Unexpected Effects of Surfactant Adsorption Upon Water/Vapor Surface Geometry and Fluctuations

As described by capillary wave theory, adsorbates at a water/vapor interface change surface geometry and fluctuations through altered surface tension. Detailed theoretical studies of surface geometry in the presence of adsorbates, specifically amphiphilic surfactants are relatively sparse and many applications have focused upon ensemble average surface geometric characteristics. In this work we demonstrate that different interpretations of surface geometry emerge when considering the distributions of the geometric descriptors of surface curvature and orientation as a function of adsorbed surfactant concentration and sterics. Molecular dynamics simulations of tributyl phosphate (TBP) adsorbed to the water/vapor surface indicate that increased surface coverage homogeneously enhances symmetric sharp surface waves until a critical concentration is reached that is concomitant with TBP self-assembly. Thereafter, the convexity and concavity of the surface stop cancelling one another and skewing of the surface geometry metric distributions is increased. We define this as a homogeneous $\rightarrow$ inhomogenous surface geometry transition.

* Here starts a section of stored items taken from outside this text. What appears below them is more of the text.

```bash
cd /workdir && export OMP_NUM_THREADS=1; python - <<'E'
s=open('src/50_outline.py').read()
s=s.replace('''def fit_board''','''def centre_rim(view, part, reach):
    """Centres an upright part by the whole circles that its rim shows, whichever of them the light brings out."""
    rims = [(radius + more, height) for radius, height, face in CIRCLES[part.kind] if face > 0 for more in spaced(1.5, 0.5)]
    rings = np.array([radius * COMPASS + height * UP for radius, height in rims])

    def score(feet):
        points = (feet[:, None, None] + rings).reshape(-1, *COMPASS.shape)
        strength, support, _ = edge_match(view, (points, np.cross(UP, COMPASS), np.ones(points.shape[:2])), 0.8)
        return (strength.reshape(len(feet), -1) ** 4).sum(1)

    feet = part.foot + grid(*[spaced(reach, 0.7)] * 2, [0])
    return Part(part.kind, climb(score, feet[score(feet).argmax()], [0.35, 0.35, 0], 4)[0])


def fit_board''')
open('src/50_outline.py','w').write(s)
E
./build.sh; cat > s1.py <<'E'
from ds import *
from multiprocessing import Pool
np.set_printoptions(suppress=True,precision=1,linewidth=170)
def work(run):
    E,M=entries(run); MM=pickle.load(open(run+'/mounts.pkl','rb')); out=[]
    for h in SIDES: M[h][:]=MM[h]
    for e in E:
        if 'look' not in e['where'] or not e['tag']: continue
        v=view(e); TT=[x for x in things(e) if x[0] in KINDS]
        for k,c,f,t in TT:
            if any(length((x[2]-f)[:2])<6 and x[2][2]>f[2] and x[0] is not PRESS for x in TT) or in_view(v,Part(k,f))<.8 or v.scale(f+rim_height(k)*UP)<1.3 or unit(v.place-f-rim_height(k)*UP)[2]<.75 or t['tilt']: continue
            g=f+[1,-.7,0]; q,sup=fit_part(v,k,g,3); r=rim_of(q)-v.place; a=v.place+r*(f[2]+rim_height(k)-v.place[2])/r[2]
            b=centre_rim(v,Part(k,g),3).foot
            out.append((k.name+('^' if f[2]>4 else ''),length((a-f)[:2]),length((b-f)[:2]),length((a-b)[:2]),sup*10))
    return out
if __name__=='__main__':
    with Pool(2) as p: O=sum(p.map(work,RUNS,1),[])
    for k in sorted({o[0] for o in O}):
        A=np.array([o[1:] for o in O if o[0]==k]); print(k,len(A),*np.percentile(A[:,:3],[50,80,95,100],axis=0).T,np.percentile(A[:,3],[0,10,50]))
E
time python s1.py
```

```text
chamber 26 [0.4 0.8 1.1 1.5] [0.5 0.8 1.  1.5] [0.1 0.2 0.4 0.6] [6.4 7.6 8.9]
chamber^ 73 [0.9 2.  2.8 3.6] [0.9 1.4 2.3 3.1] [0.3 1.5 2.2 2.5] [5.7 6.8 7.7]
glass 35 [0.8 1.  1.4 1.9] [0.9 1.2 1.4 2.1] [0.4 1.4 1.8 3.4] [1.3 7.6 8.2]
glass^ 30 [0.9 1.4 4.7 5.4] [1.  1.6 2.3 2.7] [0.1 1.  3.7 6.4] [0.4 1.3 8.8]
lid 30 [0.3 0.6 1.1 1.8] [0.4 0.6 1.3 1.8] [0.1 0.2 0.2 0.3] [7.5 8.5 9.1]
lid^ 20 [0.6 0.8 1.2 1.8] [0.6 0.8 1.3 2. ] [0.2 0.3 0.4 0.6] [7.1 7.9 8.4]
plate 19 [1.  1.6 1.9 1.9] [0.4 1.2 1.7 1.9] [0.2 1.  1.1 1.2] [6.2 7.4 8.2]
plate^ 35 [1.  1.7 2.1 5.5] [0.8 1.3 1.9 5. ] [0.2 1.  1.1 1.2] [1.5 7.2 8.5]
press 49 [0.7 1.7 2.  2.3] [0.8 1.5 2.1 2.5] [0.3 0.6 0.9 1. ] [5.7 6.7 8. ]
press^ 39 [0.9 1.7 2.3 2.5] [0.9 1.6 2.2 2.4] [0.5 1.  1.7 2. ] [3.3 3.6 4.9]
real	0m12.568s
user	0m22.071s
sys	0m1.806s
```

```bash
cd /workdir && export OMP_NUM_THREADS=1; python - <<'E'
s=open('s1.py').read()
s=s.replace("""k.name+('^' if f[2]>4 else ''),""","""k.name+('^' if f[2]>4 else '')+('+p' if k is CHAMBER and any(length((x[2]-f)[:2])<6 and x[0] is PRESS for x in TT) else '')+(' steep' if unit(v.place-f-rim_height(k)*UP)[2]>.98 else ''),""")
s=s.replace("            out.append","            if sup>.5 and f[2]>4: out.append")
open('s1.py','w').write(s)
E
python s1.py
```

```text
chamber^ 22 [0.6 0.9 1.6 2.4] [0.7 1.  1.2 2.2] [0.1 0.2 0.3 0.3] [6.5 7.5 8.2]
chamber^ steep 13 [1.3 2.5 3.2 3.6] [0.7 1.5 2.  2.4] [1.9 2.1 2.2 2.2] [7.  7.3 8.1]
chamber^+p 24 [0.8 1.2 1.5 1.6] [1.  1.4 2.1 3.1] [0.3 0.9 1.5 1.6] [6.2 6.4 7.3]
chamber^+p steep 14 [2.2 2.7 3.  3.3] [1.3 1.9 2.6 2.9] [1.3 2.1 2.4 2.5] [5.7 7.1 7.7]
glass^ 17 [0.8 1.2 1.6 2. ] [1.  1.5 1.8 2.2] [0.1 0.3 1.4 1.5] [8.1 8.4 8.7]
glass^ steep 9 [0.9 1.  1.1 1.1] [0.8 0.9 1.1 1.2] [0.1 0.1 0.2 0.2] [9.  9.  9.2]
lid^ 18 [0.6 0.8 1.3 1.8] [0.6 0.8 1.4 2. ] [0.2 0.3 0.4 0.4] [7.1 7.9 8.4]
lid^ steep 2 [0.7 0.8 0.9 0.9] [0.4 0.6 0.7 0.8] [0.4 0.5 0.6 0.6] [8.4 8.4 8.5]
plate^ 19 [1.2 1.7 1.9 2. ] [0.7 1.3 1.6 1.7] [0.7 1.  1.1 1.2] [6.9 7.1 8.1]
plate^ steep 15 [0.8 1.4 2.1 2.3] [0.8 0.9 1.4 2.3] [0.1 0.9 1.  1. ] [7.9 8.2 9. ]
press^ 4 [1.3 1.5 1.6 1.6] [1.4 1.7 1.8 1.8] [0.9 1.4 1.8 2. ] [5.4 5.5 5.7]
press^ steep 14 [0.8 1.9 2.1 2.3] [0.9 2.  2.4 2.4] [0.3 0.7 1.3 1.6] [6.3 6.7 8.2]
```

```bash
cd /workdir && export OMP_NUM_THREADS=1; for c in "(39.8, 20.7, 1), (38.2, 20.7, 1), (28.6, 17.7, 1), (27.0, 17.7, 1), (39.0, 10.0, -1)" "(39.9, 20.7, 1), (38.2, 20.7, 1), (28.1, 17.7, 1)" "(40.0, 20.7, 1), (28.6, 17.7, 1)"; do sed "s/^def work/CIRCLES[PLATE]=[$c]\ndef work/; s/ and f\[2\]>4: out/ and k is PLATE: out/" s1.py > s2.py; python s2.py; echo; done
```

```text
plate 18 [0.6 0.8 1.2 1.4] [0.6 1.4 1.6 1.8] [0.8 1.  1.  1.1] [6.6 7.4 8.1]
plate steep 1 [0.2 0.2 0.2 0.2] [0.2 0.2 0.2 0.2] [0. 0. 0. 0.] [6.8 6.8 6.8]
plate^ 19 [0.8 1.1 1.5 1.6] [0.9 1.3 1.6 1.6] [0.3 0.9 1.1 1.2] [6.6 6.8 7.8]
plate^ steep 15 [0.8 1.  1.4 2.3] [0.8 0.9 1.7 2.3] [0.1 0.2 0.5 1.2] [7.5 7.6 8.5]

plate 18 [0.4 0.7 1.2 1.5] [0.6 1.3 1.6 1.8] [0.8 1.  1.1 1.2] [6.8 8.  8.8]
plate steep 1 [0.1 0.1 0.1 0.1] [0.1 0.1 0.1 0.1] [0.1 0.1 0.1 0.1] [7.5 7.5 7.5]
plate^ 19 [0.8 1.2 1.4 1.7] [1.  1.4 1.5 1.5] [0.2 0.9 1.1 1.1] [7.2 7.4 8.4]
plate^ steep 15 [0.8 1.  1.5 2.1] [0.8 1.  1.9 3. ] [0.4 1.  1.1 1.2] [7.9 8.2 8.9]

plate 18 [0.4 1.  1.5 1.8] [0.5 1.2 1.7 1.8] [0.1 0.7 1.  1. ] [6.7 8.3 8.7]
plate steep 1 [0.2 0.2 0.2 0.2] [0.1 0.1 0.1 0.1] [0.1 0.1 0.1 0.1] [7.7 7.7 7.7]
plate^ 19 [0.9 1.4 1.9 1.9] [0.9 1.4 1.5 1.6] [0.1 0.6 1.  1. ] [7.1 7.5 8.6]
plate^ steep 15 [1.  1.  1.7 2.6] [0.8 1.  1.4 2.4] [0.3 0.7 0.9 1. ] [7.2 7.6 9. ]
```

Examining the surface geometry as a function of alkyl chain length reveals that smaller surfactants at surface coverages below that needed for surfactant-surfactant interactions \textit{inhomogenously} enhance surface curvature on the surface and that adsorbed alkyl tails to the surface can stabilize and increase homogeneous distributed surface geometric metrics. We label this an inhomogenous $\rightarrow$ homogeneous geometric transition. These results reflect the opportunity to incorporate more realistic distributions of surface geometry within the collective understanding of capillary wave theory and the relationship between surface geometry and macroscopic properties like surface tension.